WASHINGTON DC — The National Oceanic and Atmospheric Administration launched a suite of artificial intelligence–powered global weather forecast models late last year to improve speed, efficiency, and accuracy. The rollout has coincided with a Trump administration budget proposal this year that called for a modest increase for the National Weather Service and a 40% cut to NOAA overall.

In March, an agency official said the new forecast models are being trained with centuries of weather data. NOAA has not wholly switched to AI forecasting and is employing artificial intelligence in its ensemble models, which blend multiple techniques to produce a range of probable outcomes.

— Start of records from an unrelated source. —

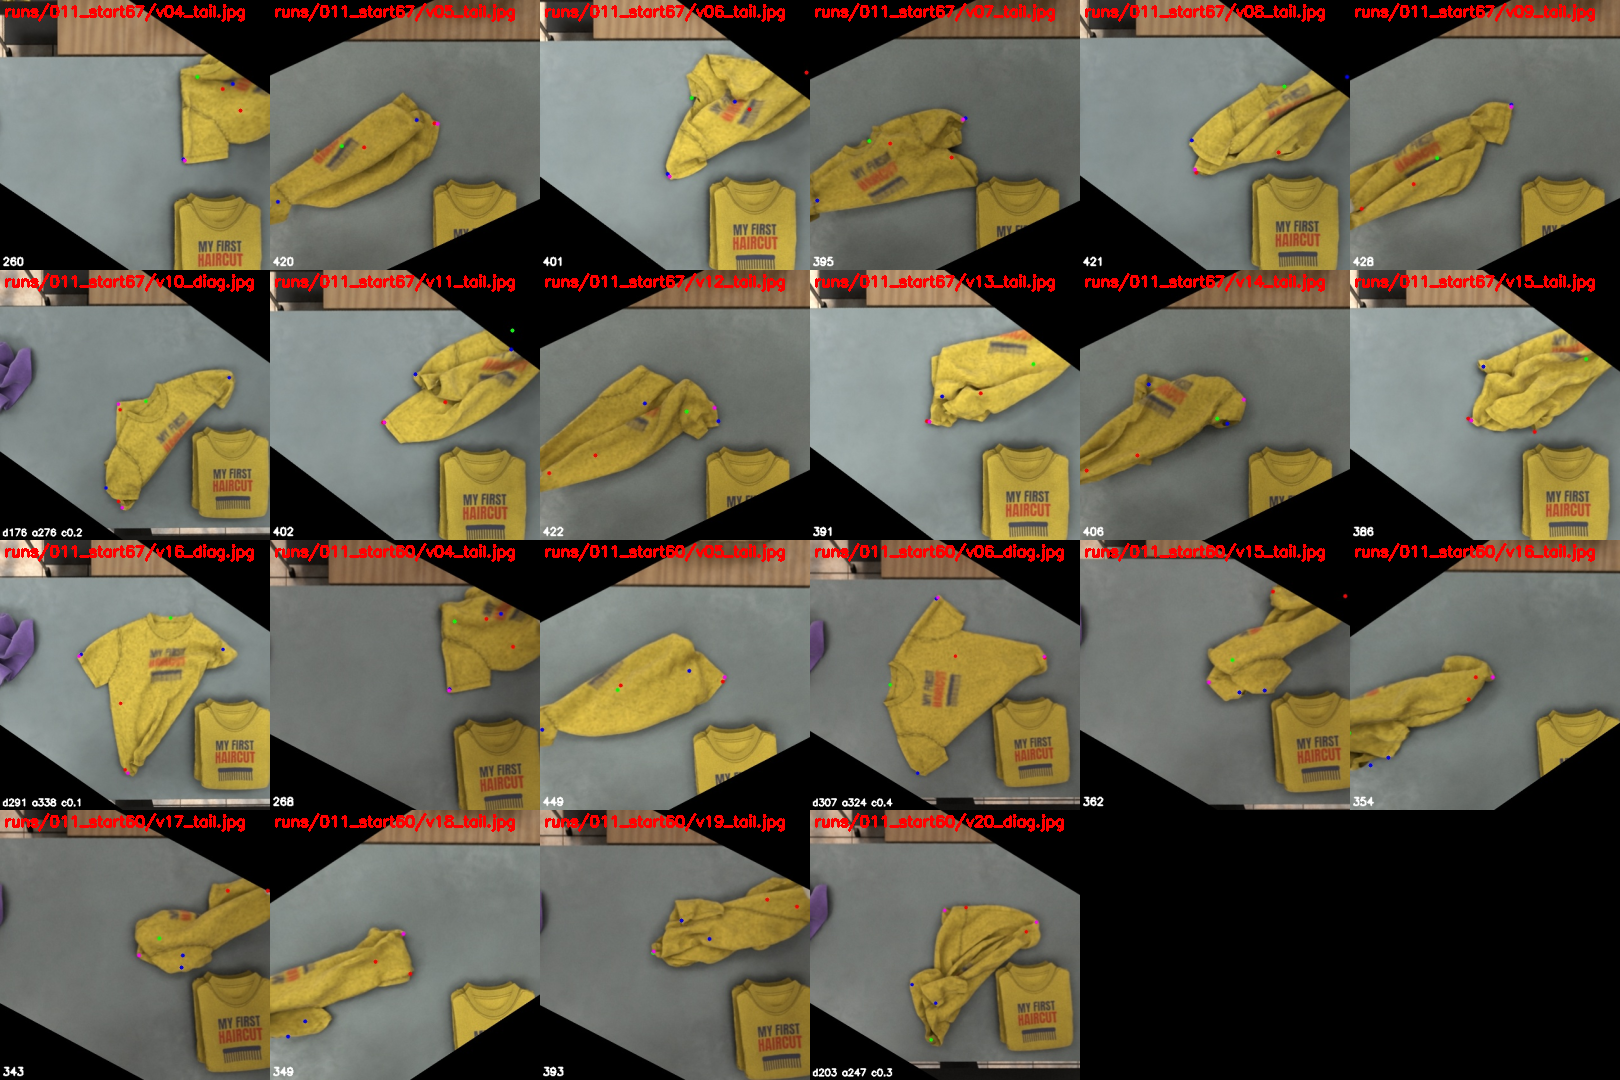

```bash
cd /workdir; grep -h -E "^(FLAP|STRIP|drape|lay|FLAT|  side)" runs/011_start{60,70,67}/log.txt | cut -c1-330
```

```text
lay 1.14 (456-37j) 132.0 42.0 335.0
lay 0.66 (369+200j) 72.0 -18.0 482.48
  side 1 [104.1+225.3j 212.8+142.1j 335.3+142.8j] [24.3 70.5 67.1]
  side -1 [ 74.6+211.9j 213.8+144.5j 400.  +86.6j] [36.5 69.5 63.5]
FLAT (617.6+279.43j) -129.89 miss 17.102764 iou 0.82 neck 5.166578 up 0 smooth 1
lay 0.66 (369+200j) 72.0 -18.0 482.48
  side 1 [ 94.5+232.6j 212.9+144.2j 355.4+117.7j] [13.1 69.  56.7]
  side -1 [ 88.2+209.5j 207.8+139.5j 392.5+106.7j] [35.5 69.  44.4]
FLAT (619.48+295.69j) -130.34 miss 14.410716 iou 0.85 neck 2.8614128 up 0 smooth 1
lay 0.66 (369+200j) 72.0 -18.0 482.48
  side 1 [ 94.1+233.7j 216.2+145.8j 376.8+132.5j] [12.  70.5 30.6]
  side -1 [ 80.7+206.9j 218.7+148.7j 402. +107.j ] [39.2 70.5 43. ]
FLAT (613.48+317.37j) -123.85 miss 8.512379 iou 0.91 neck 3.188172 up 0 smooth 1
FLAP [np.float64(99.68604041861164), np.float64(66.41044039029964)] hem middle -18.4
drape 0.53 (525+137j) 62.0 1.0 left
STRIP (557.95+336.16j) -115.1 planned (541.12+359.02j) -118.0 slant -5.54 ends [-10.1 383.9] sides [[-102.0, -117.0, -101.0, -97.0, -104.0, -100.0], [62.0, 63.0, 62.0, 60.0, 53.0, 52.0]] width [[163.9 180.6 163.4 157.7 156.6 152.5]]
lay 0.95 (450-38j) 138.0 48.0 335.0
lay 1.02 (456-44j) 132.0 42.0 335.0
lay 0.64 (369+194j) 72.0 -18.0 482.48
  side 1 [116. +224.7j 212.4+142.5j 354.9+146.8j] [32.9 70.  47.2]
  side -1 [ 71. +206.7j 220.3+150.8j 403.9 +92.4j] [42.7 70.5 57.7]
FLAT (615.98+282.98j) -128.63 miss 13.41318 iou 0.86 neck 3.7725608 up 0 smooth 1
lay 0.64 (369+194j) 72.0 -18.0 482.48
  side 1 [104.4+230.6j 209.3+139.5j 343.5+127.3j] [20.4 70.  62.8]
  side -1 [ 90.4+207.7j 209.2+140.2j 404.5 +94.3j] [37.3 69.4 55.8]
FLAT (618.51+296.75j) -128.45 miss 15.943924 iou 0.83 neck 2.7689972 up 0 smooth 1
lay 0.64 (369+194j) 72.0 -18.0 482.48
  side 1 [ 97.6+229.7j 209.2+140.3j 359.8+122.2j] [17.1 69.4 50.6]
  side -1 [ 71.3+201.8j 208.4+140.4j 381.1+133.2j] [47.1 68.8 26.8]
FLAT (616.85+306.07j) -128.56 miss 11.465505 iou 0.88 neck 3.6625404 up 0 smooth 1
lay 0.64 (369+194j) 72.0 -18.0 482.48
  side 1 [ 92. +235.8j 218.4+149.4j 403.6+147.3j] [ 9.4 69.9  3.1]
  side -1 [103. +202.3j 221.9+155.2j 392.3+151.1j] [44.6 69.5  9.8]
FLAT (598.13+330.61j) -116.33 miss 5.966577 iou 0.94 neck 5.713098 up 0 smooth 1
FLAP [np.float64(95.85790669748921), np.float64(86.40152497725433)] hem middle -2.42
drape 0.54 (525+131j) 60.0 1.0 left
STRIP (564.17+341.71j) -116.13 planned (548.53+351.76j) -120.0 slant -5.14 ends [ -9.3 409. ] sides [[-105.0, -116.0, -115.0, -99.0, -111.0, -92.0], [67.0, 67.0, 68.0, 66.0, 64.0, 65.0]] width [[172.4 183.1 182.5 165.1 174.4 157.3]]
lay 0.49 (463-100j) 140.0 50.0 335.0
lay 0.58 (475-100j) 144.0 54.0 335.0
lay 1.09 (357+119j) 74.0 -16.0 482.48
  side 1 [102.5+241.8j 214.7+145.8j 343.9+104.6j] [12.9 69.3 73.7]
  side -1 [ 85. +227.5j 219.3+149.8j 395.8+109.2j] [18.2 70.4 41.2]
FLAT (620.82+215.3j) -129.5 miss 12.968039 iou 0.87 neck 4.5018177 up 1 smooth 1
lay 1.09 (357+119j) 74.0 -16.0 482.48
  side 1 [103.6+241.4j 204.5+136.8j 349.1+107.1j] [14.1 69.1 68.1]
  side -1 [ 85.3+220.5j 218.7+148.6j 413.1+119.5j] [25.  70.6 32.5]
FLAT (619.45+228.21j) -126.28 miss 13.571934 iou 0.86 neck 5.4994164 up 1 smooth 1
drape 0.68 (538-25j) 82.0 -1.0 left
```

"NOAA's new AI-powered model suite is an addition to our stable of weather models, not a replacement, and was built on data from the agency's flagship physics-based Global Forecast System model," said National Weather Service spokesperson Erica Grow Cei. Addressing observations data, she said, "Despite the misinformation circulating about missing weather and climate data, there is, in fact, a wealth of weather data collected each day, from satellites in space, to a network of weather balloons, to buoys in the ocean, and land-based sensors."

For decades, scientists used traditional physics-based models to predict future weather conditions using complex mathematical equations. Artificial intelligence–based models instead identify patterns in decades of historical data to forecast weather outcomes, use less computing power than traditional models, and have been found to outperform traditional models for some aspects of weather forecasting. An April study published in Science Advances found that AI-based models underperform in predicting extreme weather events and tend to predict weather similar to historical events, while traditional physics-based models, which assess and predict outcomes based on physical conditions, do not have that underperformance problem.

Forensic meteorologist Chris Gloninger said conventional models outperformed AI-based ones when forecasting a historic February 2026 blizzard in the northeastern US. "The AI weather models were trained on a climate that no longer exists," he said. Gloninger said that if the government scales up reliance on AI-powered models while reducing the amount of data that powers them, it could compromise federal forecasts. "You have infrastructure systems in this country that are built on having a steady or static climate, and we know that that's not the case as extremes are increasing," he said.

"Under Trump, climate and weather data collection has declined," said Monica Medina, who served as NOAA's principal deputy undersecretary of commerce for oceans and atmosphere from 2009 to 2012. The National Weather Service faced decades of understaffing prior to 2021, and recent cuts have exacerbated understaffing at the agency.

NOAA will issue its outlook for the 2026 Atlantic hurricane season on Thursday.